Evangelio del día y puntos de meditación del viernes 2 de enero

Jn 1,19-28

Éste fue el testimonio de Juan, cuando los judíos enviaron adonde estaba él desde Jerusalén sacerdotes y levitas a preguntarle: «¿Quién eres tú?». El confesó, y no negó; confesó: «Yo no soy el Cristo». Y le preguntaron: «¿Qué, pues? ¿Eres tú Elías?». El dijo: «No lo soy». «¿Eres tú el profeta?». Respondió: «No». Entonces le dijeron: «¿Quién eres, pues, para que demos respuesta a los que nos han enviado? ¿Qué dices de ti mismo?». Dijo él: «Yo soy voz del que clama en el desierto: Rectificad el camino del Señor, como dijo el profeta Isaías».

Los enviados eran fariseos.
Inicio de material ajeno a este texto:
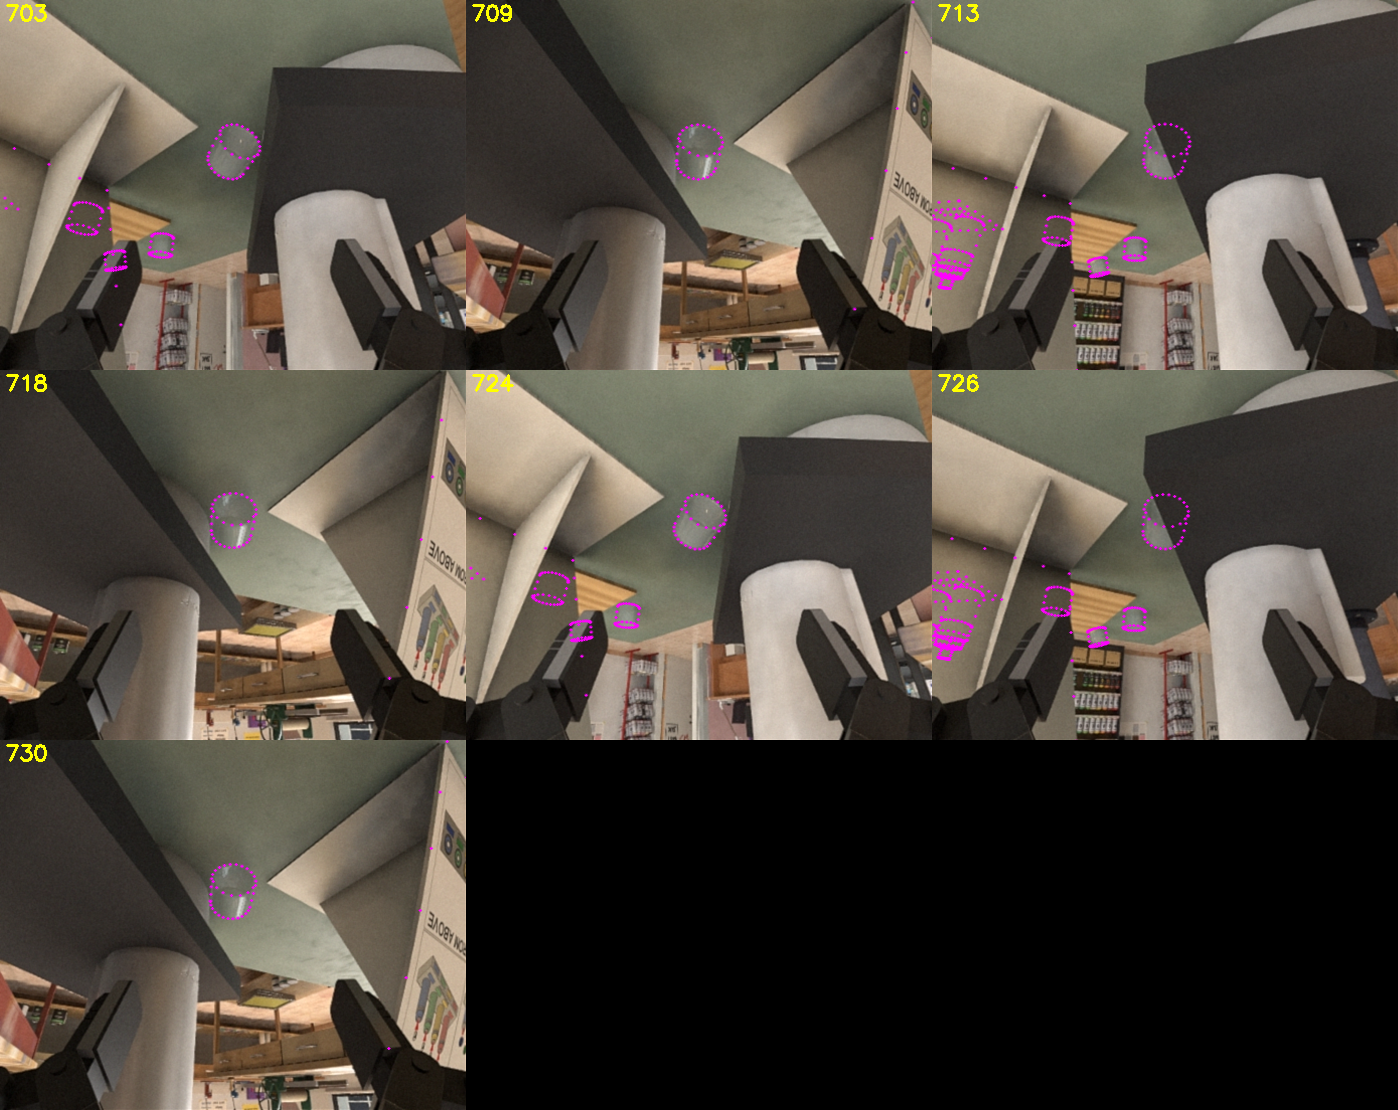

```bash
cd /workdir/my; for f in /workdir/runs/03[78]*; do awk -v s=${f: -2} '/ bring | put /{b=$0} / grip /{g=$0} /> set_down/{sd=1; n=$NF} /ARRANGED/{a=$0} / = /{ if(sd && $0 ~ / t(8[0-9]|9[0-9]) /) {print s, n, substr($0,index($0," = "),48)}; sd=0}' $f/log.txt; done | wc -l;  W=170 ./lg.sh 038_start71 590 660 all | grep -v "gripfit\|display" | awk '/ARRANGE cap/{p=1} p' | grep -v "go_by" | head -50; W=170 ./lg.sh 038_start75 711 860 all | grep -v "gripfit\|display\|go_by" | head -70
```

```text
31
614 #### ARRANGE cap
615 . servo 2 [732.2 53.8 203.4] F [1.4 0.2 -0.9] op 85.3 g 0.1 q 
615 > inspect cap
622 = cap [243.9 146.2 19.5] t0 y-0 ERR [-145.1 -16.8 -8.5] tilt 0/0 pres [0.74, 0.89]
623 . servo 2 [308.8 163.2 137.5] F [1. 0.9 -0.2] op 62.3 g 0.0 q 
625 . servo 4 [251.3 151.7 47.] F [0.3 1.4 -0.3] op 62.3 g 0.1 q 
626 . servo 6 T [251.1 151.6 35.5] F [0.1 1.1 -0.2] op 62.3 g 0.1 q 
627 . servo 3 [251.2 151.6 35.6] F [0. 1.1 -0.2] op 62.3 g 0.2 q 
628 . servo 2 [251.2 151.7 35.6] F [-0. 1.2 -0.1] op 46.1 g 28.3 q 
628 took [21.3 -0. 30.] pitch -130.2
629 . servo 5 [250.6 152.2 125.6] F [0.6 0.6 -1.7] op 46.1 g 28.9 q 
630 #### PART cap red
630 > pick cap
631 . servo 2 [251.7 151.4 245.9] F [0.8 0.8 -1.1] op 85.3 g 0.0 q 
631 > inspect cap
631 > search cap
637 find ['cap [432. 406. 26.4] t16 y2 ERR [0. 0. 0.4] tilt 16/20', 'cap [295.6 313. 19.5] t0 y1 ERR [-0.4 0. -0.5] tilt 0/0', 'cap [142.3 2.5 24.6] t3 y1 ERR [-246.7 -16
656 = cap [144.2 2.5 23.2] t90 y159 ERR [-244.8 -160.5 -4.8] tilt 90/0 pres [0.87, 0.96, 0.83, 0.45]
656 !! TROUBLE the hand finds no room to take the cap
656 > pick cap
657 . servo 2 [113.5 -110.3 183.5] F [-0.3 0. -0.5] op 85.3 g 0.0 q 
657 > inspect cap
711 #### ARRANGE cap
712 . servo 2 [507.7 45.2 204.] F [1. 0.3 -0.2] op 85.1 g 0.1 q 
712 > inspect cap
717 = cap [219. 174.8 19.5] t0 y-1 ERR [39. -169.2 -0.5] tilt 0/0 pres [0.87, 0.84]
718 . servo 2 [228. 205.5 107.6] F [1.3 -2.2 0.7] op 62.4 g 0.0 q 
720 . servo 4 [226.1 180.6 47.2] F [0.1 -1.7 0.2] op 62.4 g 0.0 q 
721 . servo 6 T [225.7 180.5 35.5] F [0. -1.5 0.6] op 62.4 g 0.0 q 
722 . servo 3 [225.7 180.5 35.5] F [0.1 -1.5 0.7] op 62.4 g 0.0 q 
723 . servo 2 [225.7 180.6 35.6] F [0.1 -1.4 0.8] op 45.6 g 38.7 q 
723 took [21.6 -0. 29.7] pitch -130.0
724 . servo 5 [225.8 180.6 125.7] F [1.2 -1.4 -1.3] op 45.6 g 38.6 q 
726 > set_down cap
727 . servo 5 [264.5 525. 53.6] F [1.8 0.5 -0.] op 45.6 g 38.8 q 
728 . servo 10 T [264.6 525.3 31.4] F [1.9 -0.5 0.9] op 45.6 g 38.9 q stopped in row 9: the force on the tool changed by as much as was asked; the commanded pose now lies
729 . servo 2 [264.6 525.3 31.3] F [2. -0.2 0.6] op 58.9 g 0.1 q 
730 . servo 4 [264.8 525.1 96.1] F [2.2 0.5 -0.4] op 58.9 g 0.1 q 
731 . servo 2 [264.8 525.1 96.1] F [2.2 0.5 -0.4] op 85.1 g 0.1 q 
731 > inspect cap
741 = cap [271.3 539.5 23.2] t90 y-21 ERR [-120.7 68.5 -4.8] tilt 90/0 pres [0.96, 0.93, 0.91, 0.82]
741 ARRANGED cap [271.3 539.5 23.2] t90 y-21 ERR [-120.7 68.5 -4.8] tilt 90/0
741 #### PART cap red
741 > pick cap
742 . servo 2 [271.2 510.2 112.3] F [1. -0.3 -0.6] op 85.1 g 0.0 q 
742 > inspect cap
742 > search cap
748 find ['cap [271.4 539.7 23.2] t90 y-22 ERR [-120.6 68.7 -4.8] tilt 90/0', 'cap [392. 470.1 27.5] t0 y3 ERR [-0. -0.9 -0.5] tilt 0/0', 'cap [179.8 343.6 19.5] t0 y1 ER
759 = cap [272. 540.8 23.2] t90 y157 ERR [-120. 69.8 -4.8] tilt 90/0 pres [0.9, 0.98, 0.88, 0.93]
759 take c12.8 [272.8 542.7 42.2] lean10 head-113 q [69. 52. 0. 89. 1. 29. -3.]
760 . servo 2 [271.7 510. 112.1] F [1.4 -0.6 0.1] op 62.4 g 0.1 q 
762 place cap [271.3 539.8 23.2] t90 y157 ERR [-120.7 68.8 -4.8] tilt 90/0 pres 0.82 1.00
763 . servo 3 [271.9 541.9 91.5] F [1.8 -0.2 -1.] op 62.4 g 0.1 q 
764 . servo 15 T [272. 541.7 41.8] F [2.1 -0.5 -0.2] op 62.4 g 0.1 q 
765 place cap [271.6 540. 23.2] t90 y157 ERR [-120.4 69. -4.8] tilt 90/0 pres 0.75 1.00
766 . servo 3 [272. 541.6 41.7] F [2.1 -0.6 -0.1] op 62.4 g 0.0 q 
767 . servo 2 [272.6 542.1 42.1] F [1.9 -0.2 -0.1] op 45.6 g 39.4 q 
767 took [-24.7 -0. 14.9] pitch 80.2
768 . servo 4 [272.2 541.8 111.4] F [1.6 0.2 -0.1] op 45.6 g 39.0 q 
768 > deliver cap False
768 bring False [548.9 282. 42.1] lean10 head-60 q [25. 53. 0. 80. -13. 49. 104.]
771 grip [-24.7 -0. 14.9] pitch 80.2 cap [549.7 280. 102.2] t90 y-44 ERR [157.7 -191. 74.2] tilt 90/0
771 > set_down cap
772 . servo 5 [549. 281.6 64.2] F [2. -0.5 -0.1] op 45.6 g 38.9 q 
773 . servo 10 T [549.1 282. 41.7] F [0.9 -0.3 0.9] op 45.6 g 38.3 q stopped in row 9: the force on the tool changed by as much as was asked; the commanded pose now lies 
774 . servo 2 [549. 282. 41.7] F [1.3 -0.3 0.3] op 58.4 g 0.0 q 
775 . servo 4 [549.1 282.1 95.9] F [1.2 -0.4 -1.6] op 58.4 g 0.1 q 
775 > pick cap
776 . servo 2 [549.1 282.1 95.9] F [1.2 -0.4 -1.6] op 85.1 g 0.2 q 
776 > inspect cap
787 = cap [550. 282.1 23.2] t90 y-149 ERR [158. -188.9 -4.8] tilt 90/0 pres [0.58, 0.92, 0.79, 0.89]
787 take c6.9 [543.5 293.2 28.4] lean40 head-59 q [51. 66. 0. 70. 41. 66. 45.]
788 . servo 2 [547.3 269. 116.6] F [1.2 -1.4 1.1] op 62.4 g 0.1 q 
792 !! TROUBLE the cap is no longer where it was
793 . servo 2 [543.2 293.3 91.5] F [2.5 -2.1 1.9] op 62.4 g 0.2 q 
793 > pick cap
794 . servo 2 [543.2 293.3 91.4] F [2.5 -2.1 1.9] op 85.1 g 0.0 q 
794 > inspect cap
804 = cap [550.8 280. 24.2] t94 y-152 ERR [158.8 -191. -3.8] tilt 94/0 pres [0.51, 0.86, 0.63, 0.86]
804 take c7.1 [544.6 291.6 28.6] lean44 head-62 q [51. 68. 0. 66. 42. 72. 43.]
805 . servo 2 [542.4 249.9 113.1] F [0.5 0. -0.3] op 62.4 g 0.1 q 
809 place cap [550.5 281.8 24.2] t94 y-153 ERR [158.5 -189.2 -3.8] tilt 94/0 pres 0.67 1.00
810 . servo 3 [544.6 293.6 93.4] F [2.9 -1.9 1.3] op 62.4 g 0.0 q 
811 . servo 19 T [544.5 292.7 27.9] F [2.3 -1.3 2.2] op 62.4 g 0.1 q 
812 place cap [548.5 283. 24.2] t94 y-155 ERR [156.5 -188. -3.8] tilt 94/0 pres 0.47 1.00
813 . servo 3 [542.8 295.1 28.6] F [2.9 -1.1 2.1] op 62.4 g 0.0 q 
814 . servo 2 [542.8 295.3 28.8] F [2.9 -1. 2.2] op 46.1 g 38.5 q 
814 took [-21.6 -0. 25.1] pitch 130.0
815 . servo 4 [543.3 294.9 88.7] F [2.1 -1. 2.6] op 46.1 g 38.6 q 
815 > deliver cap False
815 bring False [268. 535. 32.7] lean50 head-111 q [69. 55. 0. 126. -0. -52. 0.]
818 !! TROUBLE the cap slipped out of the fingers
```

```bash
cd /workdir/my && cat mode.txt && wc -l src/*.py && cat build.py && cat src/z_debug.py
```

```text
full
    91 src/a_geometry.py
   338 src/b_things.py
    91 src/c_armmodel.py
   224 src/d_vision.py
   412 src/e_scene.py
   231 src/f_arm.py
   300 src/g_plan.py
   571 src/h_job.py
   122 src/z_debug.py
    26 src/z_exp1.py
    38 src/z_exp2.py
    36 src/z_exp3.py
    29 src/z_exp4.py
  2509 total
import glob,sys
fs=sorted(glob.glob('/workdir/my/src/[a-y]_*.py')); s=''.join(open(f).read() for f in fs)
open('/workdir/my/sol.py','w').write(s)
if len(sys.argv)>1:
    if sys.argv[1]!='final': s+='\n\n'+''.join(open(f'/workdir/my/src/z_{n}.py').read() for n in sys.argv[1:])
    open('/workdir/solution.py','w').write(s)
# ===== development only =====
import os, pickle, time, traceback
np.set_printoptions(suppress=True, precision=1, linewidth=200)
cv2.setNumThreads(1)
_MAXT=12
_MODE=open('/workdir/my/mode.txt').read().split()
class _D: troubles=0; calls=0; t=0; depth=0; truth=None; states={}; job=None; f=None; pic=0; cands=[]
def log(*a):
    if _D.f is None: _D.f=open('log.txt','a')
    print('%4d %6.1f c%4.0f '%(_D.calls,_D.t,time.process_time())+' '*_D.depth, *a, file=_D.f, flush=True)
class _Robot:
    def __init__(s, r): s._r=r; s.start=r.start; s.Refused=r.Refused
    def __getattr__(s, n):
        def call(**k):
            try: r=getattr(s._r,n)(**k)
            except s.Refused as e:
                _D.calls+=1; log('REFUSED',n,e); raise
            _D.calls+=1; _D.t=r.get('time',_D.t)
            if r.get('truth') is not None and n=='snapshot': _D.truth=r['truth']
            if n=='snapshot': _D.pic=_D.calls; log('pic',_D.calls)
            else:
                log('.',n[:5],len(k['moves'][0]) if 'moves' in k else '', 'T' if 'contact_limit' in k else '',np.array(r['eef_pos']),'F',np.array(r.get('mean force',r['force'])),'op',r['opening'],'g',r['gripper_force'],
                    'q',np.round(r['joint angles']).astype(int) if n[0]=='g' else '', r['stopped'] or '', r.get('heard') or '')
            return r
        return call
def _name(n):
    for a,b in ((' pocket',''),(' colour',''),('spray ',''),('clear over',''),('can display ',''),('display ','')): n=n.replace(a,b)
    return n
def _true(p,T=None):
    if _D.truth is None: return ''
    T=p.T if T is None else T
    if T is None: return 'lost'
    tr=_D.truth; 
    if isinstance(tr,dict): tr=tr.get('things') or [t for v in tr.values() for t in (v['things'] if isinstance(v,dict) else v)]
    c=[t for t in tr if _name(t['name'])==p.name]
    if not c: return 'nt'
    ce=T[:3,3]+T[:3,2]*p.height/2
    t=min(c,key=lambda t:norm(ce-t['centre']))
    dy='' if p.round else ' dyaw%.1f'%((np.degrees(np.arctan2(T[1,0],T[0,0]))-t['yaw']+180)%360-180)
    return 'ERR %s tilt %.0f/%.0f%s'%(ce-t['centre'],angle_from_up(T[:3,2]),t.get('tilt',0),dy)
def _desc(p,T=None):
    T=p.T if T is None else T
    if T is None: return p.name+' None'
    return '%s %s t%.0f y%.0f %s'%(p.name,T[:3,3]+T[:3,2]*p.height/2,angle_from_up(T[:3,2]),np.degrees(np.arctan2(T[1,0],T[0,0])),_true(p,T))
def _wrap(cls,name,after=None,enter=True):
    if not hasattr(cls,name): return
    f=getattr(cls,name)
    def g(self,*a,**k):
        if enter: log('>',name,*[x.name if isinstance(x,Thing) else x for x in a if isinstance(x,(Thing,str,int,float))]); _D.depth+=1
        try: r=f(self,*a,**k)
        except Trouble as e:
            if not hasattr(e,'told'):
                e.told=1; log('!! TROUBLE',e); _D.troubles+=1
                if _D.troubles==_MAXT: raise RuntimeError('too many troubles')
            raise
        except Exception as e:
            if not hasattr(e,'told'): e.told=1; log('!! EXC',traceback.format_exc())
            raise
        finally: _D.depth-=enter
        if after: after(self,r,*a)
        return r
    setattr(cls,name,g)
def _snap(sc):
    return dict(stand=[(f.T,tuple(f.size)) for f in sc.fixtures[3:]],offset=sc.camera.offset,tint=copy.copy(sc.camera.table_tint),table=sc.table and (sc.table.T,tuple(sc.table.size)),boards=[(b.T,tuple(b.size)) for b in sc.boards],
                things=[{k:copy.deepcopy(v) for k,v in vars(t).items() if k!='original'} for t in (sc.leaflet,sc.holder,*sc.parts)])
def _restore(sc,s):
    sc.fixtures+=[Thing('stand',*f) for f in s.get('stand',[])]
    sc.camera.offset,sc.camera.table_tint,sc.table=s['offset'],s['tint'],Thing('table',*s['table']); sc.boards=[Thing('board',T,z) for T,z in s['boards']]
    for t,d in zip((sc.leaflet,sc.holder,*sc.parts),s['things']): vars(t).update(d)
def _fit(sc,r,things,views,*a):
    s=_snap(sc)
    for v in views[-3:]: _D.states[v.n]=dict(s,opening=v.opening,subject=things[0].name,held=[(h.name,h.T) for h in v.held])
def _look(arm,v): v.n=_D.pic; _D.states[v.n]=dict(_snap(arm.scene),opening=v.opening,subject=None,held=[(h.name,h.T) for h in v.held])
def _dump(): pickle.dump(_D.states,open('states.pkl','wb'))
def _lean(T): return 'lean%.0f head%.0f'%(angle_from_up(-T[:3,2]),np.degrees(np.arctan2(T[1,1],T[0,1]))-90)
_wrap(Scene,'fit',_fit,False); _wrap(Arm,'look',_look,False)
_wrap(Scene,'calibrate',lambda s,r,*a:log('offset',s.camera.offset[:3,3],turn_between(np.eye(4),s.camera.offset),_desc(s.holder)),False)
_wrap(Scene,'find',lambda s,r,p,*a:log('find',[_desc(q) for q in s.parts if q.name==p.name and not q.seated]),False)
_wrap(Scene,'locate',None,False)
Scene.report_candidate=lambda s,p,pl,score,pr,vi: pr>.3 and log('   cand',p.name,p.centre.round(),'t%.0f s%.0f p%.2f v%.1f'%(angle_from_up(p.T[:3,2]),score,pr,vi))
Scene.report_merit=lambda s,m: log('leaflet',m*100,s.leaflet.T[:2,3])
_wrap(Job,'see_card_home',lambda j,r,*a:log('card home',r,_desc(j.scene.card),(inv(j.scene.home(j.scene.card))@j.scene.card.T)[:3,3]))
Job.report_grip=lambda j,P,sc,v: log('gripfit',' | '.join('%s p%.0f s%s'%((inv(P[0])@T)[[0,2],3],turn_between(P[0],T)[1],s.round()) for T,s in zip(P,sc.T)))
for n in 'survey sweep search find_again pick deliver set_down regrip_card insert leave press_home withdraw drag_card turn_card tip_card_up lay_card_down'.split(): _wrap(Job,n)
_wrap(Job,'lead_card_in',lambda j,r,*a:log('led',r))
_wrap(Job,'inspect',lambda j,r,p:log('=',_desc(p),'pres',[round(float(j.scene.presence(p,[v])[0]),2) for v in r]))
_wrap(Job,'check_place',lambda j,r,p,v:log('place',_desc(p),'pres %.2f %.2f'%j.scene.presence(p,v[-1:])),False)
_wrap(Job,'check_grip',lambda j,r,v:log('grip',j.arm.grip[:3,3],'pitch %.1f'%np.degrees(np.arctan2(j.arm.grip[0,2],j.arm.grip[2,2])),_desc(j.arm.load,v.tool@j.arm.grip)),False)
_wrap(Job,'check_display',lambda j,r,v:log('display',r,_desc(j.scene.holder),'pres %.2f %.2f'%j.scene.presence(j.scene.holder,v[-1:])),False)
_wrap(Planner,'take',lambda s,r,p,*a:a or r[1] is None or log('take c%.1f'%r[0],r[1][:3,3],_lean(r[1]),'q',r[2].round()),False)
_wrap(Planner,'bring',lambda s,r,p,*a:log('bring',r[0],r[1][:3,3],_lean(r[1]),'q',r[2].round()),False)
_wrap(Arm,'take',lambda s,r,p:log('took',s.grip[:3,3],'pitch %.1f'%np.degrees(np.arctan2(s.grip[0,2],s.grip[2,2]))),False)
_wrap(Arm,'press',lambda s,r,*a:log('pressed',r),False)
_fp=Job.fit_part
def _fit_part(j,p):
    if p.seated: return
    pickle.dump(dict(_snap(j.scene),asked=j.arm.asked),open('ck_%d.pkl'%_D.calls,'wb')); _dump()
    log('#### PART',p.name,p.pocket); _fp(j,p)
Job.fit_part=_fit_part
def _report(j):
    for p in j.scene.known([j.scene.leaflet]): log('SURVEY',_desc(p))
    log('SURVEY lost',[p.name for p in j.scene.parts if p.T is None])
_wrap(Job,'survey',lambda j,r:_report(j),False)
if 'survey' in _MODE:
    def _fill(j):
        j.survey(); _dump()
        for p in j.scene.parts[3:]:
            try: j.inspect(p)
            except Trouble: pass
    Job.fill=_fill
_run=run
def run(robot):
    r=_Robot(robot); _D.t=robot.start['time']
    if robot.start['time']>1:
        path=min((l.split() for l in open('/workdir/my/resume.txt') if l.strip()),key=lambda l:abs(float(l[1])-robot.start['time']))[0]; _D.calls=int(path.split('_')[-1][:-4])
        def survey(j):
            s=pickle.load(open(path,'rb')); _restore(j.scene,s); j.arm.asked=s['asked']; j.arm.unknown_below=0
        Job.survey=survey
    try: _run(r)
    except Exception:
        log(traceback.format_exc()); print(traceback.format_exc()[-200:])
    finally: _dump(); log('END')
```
Y le preguntaron: «¿Por qué, pues, bautizas, si no eres tú el Cristo ni Elías ni el profeta?». Juan les respondió: «Yo bautizo con agua, pero en medio de vosotros está uno a quien no conocéis, que viene detrás de mí, a quien yo no soy digno de desatarle la correa de su sandalia». Esto ocurrió en Betania, al otro lado del Jordán, donde estaba Juan bautizando


Para meditar:

  • Juan invita a la conversión. Jesús, por su parte, hará lo mismo, diciendo: «El tiempo se ha cumplido y el Reino de Dios está cerca; convertíos y creed en el Evangelio» (Mc 1, 15). La conversión es un aspecto fundamental de la vida del cristiano. Estamos llamados a renovarnos incesantemente, a volver una y otra vez al buen camino que es Cristo, a luchar decididamente para abandonar el pecado, puliéndonos cada vez más y más hasta identificarnos plenamente con Jesús. En este año que comienza, hagamos un sincero propósito de conversión, teniendo muy presente aquello que tan acertadamente comentó Orígenes en una de sus homilías: «convertirse es dejar de ser lo que uno era para comenzar a ser lo que Dios quiere»

  • Juan, aun siendo grande -el mayor de los nacidos de mujer- es nada ante Jesús, que es el mismismo Hijo de Dios encarnado: no es digno ni siquiera de desatarle la correa de su sandalia. Lo mismo nos sucede a nosotros: frente a Jesús, frente a Dios, comprendemos nuestra nulidad, nuestra pequeñez, nuestra fragilidad. En cambio, quien no tiene presente a Dios en su vida, tiende a ensoberbecerse, pues pierde el punto de referencia con quien compararse. Pidamos al Señor la virtud de la humildad, necesaria para que Él pueda llenarnos de su gracia, exaltándonos.

  • «En medio de vosotros está uno a quien no conocéis». El conocimiento de Jesús -del verdadero Jesús, no de uno imaginado por nosotros, modelado según nuestros deseos- se logra, entre otras cosas, por medio de la lectura y meditación de la Sagrada Escritura, y especialmente de los Evangelios. De ahí la necesidad que tiene todo aquél que quiera ser verdaderamente cristiano de tener una gran familiaridad con el texto sagrado. No dejemos, en este año nuevo que comienza, de hacer el propósito de leer con frecuencia, quizá todos los días, la Sagrada Escritura, recordando aquello que explicaba San Jerónimo: «el desconocimiento de las Sagradas Escrituras es desconocimiento de Cristo».